The enlarged diameter portion 232 of the via conductor 23 (23a, 23b) preferably forms a flange that extends outward relative to the axis of the via conductor 23 (23a, 23b). This allows the diameter of most of the via conductors 23 (23a, 23b) passing through the multilayer body 20 to be reduced, thereby increasing the area of the internal electrodes 22 (22b, 22a) that are formed so as not to be electrically connected to the via conductors 23 (23a, 23b), and thereby increasing the electrostatic capacity of the multilayer ceramic capacitor 100.

When the enlarged diameter portion 232 forms a flange, the thickness of the flange, that is, the dimension A1 in the stacking direction, is preferably 0.1 μm or more and 10 μm or less. Having a flange thickness of 0.1 μm or more formed by the enlarged diameter portion 232 ensures sufficient resistance to suppress the relative displacement of the via conductors 23 (23a, 23b) in the stacking direction, as described above.
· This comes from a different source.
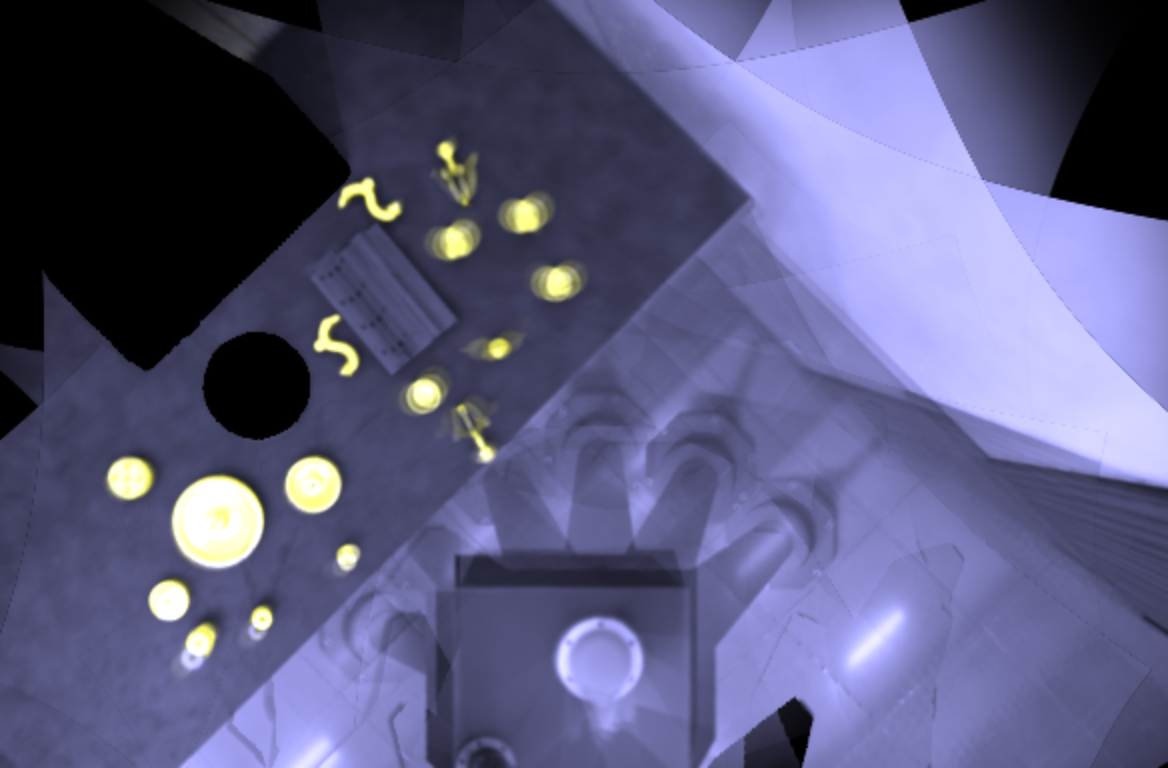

On the other hand, having a flange thickness of 10 μm or less reduces the number of the internal electrodes 22 (22b, 22a), the area of which is reduced to avoid contact with the flange, thereby increasing the electrostatic capacity of the multilayer ceramic capacitor 100.

Preferably, the ends of the via conductors 23 (23a, 23b) opposite the reduced diameter extension portion 231 are disposed within the protective portion 30 (the cover portion 31), and the opposite ends form a flange that protrudes outward relative to the axis of the via conductor. This further increases the resistance of the via conductors 23 (23a, 23b) to relative displacement in the stacking direction, as described above, and significantly suppresses the decrease in electrostatic capacity of the multilayer ceramic capacitor 100.

When the dimension of the via conductors 23 (23a, 23b) in the direction perpendicular to the stacking direction of the multilayer body 20 at the end of the multilayer body internal region 24 on the side of the reduced diameter extension portion 231 is D1, and the dimension of the via conductors 23 (23a, 23b) in the direction perpendicular to the stacking direction of the laminate 20 at the end of the multilayer body internal region 24 on the opposite side from the reduced diameter extension portion 231 is D2, it is preferable that D1 >D2, and that the dimension in the direction perpendicular to the stacking direction monotonically decreases from D1 to D2. This effectively suppresses delamination at the interface between the via conductors 23 (23a, 23b) and the internal electrodes 22 (22a, 22b), further suppressing the decrease in electrostatic capacity of the multilayer ceramic capacitor 100. This is presumably due to the tapered shape of the via conductors 23 (23a, 23b), which increases the contact area with the multilayer body 20 and increases frictional resistance.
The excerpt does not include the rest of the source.